1. the "source" for a frame may move around the network, so switches need to
be able to overwrite a MAC to port "mapping" in their tables - think laptop
using WLAN and roaming, but there are other examples.

because transparent bridging is "transparent" a bridged packet is identical
to the original.

so - a loop means a switch may see some or all packets replicated and
appearing on multiple ports.

detecting the actual replicas is complicated given the number of potential
packets - and identical packets happen on real networks anyway.

so the only indicator of a loop is that some soource MACs appear on multiple
ports, over a short timescale, and probably "bounce" between 2 or more ports
fairly rapidly.

so - what is bridge / switch to do if you break spanning tree?

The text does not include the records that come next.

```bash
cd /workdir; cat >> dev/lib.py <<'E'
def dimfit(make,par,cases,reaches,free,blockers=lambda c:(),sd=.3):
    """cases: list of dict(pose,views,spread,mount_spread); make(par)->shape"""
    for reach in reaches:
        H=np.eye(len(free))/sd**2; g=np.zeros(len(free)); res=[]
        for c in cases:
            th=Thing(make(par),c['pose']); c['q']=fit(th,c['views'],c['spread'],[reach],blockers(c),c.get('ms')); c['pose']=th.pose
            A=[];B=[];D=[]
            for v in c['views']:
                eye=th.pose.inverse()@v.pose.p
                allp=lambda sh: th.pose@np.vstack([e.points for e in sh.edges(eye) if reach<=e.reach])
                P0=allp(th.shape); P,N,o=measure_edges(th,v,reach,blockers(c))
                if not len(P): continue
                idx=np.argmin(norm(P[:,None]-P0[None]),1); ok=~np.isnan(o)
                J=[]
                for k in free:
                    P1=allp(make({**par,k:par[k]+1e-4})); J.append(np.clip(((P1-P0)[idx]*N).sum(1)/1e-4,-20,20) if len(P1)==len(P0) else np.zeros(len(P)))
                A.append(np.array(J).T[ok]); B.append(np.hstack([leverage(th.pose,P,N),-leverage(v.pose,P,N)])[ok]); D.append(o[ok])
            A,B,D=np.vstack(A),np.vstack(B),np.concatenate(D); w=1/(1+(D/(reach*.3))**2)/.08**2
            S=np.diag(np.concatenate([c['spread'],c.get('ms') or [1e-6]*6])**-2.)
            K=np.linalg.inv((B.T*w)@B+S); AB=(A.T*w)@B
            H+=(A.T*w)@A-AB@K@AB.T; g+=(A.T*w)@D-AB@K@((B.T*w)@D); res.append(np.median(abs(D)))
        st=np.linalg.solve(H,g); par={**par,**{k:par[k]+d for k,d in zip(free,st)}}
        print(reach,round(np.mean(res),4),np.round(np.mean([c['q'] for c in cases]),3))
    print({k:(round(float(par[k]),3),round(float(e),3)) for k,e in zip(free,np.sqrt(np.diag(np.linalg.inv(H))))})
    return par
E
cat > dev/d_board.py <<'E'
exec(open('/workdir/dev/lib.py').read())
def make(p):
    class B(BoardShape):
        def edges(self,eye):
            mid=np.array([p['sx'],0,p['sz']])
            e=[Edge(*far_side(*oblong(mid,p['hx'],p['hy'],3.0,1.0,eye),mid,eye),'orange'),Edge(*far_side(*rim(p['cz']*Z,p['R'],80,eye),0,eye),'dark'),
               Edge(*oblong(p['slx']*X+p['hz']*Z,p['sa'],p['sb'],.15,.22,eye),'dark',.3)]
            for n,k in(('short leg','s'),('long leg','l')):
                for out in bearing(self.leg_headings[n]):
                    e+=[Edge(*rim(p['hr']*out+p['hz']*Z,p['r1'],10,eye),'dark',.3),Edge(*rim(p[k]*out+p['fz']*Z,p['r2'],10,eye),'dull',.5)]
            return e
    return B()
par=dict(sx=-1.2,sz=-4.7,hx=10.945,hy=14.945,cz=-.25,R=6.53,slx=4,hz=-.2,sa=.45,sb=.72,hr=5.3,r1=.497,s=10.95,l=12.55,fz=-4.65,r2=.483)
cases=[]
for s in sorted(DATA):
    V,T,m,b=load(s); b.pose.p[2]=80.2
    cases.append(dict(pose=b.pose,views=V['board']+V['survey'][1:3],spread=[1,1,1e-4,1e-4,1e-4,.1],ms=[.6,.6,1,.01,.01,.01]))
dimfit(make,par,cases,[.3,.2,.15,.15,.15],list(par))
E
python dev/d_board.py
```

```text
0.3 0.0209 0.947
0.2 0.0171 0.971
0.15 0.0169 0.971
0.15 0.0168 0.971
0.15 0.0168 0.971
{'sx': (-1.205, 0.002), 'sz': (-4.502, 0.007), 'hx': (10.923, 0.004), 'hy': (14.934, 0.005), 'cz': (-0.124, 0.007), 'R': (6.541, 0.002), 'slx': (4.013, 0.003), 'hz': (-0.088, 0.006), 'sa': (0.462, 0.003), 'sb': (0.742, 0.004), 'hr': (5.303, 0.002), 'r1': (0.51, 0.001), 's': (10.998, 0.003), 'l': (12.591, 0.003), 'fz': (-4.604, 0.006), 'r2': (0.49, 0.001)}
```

After all - you might have turned it off for a good reason..... eg it makes
a good packet generator when you want to test if your network really can
survive lots of broadcasts.

there are a couple of choices

a. "see" a MAC on a port and make it "stick" in the tables - all sorts of
wierd problems with intermittent connectivity.
b. just use the latest arrival with that source address to update the
table - susceptible to a looppacket generator.
c. do something complicated - like track "fast" changes and flag them up to
a management system (that isnt running this month), and maybe limit the rate
of change.
d. look for "loadsa broadcasts" and rate limit or shut down ports - again
false positives.....

c. is probably best, and some switches can do that - but it is complicated,
so usually only on high end hardware.

And the end result may be "false positives" that cause issues. And it is
only "real" when it happens within a single VLAN, so picking the port
changes out of the noise isnt easy in the general case.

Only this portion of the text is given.